Garlic is an essential staple for many types of cuisine, and as such, it is often something we buy in bulk so that we never run out. But that means that, every now and again, we reach for a bulb to discover a green shoot emerging, or slice into a clove to discover a bright green core. Does that mean the garlic is bad? And if not, is there anything special we need to do? Here’s what you need to know.

4 Tips for How to Prepare Garlic to Maximize Its Flavor and Benefits

First and foremost, if you want your garlic to last as long as possible, your best shot is choosing great garlic to begin with! When shopping for garlic, look for heads that are very firm, with tight, smooth papery skin on the exterior. The heads should feel a little heavy for their size, and none of the cloves on the exterior should feel soft or hollow.

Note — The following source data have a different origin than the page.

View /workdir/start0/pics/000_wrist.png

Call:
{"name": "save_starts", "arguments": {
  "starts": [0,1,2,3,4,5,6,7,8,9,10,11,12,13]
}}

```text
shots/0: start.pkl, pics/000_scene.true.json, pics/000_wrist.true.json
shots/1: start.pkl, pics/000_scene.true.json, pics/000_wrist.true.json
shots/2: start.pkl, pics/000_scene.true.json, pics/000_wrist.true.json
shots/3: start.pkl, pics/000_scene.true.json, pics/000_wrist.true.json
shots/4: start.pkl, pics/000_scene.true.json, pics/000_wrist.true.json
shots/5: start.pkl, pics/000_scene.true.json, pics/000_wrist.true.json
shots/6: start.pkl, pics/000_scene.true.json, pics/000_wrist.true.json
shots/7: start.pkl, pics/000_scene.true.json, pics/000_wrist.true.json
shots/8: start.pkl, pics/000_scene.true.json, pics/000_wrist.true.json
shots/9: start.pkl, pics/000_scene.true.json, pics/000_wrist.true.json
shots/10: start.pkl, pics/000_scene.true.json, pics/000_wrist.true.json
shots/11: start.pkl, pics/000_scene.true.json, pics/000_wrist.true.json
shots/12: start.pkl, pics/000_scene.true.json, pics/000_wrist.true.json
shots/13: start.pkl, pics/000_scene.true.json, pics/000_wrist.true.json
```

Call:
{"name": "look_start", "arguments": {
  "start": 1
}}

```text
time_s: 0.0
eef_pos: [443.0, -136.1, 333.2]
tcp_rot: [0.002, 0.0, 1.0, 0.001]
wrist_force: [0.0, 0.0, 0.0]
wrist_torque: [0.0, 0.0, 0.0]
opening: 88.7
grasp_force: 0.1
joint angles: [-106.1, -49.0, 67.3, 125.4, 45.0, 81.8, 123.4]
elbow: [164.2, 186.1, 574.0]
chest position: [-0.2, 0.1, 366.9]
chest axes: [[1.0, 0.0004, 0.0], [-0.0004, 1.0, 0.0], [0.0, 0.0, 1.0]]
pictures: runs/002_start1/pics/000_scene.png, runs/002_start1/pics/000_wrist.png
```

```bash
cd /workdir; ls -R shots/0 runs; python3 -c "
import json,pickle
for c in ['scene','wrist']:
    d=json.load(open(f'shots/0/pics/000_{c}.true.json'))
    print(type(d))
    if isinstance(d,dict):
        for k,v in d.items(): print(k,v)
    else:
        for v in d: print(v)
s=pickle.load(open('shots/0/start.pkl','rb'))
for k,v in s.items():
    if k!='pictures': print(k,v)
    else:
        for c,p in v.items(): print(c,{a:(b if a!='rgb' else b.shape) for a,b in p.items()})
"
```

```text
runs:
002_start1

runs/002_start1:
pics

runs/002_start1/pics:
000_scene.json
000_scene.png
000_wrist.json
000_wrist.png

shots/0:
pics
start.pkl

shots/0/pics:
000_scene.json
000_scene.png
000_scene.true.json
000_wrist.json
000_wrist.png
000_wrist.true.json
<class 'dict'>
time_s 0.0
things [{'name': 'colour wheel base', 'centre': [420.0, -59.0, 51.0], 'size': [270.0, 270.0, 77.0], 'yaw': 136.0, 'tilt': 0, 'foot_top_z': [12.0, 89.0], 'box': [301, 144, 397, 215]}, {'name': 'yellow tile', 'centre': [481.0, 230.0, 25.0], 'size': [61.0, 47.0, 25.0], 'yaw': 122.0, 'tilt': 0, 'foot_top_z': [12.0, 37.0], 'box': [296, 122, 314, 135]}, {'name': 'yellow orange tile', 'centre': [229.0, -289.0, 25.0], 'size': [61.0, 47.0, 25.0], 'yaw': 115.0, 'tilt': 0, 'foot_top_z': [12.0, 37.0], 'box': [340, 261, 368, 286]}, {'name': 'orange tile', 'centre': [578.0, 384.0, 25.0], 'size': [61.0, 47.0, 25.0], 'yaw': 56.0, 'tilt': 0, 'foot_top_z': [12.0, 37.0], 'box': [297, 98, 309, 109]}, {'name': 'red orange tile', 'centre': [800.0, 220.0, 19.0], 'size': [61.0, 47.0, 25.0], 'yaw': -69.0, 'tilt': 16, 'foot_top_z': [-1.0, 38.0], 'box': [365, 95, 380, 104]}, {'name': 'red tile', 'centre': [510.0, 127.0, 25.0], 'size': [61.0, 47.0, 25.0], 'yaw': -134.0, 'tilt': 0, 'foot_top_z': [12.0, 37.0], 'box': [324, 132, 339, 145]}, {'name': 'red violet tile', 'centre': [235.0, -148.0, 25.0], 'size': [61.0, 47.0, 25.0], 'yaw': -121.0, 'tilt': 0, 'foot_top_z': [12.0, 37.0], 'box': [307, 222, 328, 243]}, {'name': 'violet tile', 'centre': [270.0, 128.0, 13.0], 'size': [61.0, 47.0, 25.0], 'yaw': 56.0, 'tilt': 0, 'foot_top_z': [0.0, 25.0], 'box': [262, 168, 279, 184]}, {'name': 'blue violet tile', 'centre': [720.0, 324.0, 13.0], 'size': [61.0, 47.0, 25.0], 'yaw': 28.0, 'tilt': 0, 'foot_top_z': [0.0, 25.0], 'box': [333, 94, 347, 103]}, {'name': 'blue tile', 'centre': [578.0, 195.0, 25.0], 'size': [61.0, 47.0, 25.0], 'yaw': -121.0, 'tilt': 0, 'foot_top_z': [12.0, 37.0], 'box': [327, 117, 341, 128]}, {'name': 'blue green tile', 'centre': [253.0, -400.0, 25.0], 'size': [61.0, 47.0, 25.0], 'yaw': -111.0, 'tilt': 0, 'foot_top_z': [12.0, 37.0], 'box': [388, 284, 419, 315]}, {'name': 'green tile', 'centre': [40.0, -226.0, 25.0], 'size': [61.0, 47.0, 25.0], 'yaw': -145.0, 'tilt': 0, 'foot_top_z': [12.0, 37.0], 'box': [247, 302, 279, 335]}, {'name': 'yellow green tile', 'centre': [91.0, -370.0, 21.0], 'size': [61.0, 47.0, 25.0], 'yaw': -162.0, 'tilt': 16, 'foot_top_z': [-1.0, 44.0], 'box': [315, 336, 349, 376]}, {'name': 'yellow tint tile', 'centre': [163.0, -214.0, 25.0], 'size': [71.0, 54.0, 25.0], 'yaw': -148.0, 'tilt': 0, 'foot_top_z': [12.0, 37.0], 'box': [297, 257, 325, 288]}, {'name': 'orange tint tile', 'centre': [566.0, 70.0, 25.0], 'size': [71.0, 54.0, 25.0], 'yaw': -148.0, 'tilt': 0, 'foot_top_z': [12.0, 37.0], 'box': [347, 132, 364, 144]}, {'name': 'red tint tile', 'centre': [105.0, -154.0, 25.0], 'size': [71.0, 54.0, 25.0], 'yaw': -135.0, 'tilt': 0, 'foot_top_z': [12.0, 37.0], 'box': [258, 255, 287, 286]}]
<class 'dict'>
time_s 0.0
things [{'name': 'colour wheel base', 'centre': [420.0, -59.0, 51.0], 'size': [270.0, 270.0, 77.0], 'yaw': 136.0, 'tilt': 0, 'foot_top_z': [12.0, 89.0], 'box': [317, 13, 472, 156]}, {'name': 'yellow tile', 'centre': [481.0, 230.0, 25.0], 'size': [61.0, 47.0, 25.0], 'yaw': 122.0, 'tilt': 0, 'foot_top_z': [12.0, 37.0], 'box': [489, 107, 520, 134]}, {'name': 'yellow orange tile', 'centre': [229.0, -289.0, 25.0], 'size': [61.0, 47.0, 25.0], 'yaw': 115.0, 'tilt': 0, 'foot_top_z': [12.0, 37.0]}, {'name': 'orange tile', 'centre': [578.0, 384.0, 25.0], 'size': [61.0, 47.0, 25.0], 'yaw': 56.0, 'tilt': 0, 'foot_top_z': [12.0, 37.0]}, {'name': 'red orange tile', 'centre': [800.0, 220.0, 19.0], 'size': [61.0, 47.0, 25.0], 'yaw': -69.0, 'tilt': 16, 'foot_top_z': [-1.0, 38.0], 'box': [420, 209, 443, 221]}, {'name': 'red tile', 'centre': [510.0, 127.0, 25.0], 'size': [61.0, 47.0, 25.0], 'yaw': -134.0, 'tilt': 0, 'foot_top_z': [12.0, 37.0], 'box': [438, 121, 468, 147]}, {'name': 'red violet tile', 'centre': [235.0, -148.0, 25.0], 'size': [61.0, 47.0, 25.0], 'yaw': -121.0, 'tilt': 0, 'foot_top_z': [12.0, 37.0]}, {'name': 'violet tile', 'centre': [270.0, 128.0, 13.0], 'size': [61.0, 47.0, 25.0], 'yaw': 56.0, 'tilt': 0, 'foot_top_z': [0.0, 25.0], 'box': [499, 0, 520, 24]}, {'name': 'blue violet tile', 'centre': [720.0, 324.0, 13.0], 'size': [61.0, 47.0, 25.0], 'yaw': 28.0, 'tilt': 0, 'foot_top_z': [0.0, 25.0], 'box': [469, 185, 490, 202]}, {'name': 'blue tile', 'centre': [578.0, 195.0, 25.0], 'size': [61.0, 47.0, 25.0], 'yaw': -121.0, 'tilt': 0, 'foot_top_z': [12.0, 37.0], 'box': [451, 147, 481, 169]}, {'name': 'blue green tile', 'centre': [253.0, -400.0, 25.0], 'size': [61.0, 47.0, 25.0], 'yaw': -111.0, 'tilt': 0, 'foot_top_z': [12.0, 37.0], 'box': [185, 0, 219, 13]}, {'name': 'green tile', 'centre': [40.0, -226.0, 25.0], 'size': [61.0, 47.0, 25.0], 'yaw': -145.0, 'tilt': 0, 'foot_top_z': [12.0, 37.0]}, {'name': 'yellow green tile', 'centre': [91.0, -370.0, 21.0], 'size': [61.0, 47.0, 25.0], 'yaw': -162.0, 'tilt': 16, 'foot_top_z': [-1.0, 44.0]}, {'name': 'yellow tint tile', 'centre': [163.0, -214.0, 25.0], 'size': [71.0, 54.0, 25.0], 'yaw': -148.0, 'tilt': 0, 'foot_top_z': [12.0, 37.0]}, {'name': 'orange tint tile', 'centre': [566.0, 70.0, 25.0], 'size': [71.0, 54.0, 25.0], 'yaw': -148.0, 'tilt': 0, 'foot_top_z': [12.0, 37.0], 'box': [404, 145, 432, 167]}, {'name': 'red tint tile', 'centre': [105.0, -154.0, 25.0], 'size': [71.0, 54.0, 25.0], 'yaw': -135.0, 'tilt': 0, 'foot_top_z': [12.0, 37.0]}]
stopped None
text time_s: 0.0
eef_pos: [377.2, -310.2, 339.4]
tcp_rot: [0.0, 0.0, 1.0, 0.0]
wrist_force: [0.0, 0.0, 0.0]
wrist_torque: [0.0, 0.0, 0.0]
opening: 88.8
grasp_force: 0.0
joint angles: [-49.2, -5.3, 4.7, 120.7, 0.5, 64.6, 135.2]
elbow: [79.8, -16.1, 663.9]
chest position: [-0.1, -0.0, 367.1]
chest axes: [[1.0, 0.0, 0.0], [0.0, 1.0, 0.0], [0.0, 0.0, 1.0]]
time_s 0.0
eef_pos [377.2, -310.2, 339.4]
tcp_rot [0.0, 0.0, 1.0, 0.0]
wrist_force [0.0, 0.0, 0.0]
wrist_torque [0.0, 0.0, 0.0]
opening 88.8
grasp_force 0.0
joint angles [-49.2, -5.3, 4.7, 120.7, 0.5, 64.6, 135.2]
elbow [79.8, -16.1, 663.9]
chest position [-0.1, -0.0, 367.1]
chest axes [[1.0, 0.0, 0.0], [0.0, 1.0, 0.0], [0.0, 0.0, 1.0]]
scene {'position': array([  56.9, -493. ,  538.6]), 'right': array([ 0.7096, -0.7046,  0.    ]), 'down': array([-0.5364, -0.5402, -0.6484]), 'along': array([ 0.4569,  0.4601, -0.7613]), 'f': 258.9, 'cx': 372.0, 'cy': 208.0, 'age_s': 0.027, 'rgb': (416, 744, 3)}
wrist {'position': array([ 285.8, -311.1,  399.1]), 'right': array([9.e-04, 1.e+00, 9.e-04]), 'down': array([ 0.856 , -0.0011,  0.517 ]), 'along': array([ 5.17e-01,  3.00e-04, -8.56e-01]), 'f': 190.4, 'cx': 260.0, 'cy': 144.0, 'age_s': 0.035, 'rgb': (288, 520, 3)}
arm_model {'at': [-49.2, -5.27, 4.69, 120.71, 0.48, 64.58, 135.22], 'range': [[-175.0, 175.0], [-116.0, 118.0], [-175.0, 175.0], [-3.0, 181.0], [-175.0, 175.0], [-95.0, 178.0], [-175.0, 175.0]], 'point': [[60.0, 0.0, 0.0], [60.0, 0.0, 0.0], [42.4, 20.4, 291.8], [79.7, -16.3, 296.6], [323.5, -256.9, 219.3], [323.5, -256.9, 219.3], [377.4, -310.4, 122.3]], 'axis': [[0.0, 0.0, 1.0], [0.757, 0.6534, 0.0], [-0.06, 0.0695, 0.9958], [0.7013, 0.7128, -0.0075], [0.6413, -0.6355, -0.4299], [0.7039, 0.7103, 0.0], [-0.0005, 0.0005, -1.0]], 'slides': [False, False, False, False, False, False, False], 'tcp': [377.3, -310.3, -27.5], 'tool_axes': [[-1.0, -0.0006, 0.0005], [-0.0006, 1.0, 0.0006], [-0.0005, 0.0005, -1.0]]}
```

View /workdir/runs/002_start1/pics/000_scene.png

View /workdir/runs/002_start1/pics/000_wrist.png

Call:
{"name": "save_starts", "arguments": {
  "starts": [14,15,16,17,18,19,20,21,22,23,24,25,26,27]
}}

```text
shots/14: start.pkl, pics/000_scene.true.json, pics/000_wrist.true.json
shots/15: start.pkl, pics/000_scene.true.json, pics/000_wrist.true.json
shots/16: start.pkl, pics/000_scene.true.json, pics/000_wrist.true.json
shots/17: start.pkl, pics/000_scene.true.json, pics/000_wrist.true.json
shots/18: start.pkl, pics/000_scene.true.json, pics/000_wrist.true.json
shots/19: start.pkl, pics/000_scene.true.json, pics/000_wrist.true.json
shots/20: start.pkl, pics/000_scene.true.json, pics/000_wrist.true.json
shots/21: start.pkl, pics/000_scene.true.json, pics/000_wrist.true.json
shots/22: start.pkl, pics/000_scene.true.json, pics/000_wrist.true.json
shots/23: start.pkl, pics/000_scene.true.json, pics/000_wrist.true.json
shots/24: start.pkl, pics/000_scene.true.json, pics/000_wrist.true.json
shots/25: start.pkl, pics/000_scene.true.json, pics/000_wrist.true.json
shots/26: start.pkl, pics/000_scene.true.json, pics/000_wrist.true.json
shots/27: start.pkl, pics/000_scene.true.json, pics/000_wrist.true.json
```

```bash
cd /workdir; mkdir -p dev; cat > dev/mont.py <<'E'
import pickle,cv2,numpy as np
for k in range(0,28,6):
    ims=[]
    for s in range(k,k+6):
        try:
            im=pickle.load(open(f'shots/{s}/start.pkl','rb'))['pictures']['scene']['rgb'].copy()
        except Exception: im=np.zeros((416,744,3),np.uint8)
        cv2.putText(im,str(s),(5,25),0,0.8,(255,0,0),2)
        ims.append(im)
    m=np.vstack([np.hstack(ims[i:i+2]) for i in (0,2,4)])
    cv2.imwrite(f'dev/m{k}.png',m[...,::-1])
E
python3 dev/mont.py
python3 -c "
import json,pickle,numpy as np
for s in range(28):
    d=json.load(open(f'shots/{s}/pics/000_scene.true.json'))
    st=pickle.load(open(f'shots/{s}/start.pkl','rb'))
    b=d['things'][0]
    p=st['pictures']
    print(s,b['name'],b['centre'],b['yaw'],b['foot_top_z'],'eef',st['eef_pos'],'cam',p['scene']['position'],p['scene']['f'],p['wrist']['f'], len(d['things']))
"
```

With proper storage, garlic can last a long time! Whole bulbs, stored in a cool, dark, dry place with good ventilation, can last up to six months. Do not store garlic in the fridge, which is too humid. Do not put it into airtight containers. If you cannot store the bulbs in an open basket or ventilated storage container, a plain brown paper bag is your best bet.

Getty Images / Anna Derzhina

sprouted garlic on a green background

Sprouted garlic is simply garlic that has begun to generate new garlic. It has likely been exposed to too much heat, light or moisture and thinks that it is time to create a new garlic plant. Sometimes you will see the green shoots poking out of the bulb; sometimes, you won’t know that your garlic is sprouted until you slice into the cloves and see that the center has a bright green core. You can choose to either remove this green shoot or leave it in your recipe; it is entirely up to you.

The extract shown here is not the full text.